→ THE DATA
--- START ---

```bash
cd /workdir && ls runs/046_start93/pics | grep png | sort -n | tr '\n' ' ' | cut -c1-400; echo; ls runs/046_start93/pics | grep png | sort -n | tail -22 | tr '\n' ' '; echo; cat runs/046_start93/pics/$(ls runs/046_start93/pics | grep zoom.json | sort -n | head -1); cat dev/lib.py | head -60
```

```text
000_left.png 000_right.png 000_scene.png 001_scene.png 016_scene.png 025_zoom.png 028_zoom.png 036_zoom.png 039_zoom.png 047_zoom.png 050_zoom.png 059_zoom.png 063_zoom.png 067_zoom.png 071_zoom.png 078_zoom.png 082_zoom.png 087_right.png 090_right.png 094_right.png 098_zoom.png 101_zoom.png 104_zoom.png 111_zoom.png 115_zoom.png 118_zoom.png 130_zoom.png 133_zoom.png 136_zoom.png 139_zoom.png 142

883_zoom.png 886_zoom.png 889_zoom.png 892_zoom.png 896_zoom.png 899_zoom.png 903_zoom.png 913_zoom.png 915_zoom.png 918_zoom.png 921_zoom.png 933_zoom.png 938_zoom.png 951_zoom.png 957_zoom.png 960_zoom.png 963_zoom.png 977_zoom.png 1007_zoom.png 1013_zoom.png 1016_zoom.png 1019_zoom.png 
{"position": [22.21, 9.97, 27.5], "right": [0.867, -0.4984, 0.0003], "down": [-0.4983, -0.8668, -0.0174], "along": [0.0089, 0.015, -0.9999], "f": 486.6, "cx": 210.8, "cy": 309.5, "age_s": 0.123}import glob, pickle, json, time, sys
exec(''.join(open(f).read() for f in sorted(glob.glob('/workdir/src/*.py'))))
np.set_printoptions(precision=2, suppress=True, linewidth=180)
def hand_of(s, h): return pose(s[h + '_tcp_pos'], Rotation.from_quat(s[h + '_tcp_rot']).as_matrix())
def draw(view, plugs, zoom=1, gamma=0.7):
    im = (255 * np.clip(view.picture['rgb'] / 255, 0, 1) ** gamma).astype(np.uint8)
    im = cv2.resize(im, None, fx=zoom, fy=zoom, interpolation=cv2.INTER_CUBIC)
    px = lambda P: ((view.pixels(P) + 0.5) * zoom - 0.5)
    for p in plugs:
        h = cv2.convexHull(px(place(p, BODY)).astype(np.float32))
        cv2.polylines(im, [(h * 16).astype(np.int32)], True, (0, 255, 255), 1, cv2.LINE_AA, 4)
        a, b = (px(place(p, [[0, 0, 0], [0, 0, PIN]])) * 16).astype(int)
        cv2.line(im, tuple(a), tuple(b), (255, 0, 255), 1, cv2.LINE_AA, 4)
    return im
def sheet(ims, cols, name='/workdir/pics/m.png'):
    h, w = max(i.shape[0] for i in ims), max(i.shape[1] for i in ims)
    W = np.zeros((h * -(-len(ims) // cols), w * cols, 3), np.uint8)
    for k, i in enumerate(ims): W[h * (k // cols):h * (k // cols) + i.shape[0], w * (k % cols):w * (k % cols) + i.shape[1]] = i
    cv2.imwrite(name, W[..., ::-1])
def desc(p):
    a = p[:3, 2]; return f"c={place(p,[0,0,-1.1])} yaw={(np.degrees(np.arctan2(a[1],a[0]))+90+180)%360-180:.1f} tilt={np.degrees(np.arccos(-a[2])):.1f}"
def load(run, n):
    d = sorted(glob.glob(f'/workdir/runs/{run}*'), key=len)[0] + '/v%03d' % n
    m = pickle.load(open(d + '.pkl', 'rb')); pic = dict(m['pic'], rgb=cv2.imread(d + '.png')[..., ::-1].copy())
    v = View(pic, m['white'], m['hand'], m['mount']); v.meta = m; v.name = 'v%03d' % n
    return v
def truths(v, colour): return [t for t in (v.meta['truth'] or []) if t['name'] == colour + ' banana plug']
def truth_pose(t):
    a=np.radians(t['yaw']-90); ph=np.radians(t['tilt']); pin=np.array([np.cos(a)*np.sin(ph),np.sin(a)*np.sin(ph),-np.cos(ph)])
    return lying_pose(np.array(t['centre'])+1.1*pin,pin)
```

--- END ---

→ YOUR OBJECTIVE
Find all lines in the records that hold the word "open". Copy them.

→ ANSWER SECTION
exec(''.join(open(f).read() for f in sorted(glob.glob('/workdir/src/*.py'))))
    m = pickle.load(open(d + '.pkl', 'rb')); pic = dict(m['pic'], rgb=cv2.imread(d + '.png')[..., ::-1].copy())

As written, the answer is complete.